Image Credit: United States Embassy  Kuala Lumpur - Public domain/Wiki Commons
Image Credit: United States Embassy Kuala Lumpur – Public domain/Wiki Commons
Boeing’s improving output has also been helped by a more favorable regulatory backdrop. In October, the Federal Aviation Administration allowed Boeing to raise 737 Max production to 42 aircraft a month from 38, a step the agency took only after extended scrutiny of Boeing’s manufacturing system following the January 2024 Alaska Airlines door-plug blowout. The FAA decision, detailed by both the Associated Press and Reuters, gave Boeing more room to increase output of the narrowbody jet that matters most to its financial recovery. Even so, the increase was incremental, not a full restoration of Boeing’s former production freedom. Regulators are still watching closely, and any new quality lapse would carry immediate consequences. Boeing’s challenge now is not just building more airplanes. It is proving that higher volume can coexist with better factory discipline and fewer unpleasant surprises. That balance will determine how much confidence airlines and investors are willing to put in the recovery. A better quarter can change sentiment. A longer run of predictable, clean execution is what changes a reputation.
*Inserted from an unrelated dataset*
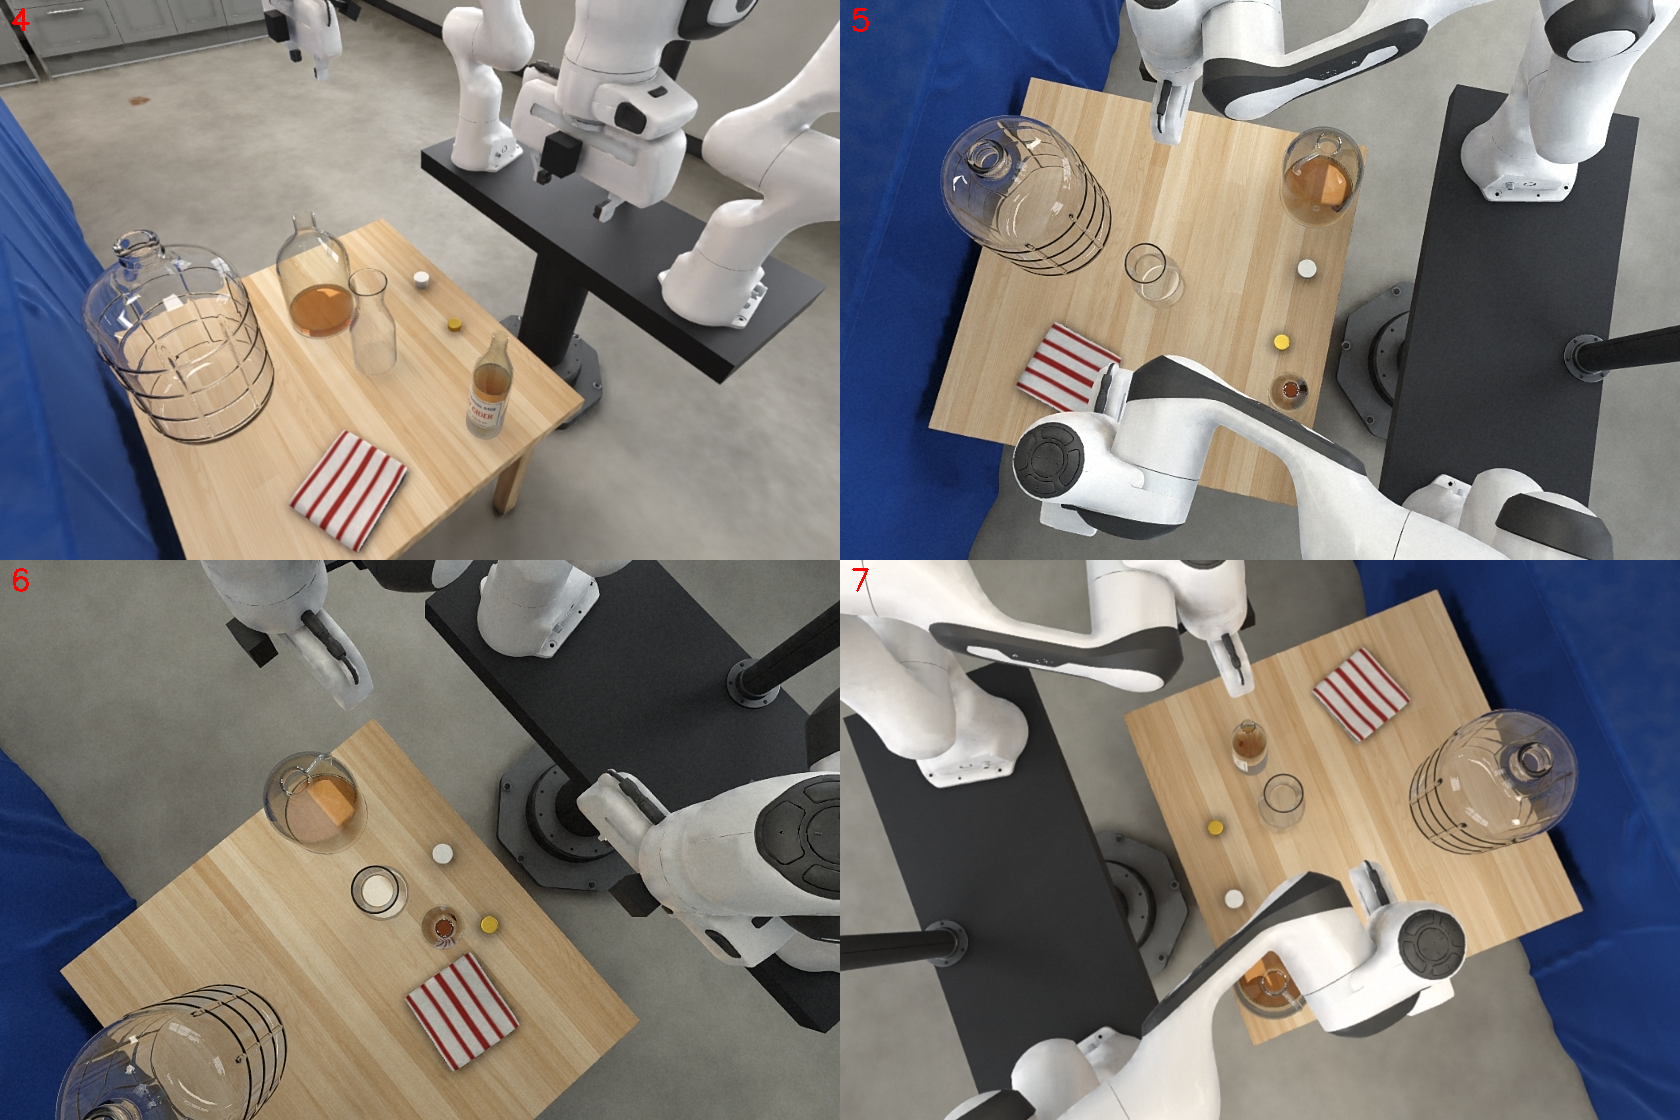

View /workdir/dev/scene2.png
Why the Recovery Story Still Has a Hard Ceiling

If there is one reason to avoid declaring victory too early, it is the supply chain. Boeing executives have continued to caution that engine availability and other supplier constraints remain a real threat to the production ramp. On March 17, Reuters reported that Boeing now expects its commercial airplane division to turn profitable in 2027, later than previously expected, partly because of higher costs tied to Spirit AeroSystems and continued execution risks in the production system. That outlook is a reminder that the latest quarter, while encouraging, did not settle the broader question hanging over Boeing. The company can now point to higher deliveries, stronger revenue, positive quarterly free cash flow, and its first profit in six quarters. It can also point to a commercial airplane division that still lost money and to a recovery timeline that remains vulnerable to supplier delays, certification issues, and renewed quality concerns. For readers, the takeaway is straightforward. Boeing finally produced a quarter that looked like progress instead of damage control. Aircraft deliveries recovered enough to fuel a sharp rise in sales and give management a more credible recovery narrative. But the profit number, on its own, does not prove Boeing is fully healed. It proves the company is moving in the right direction, with fewer excuses available and much higher expectations attached to every step from here.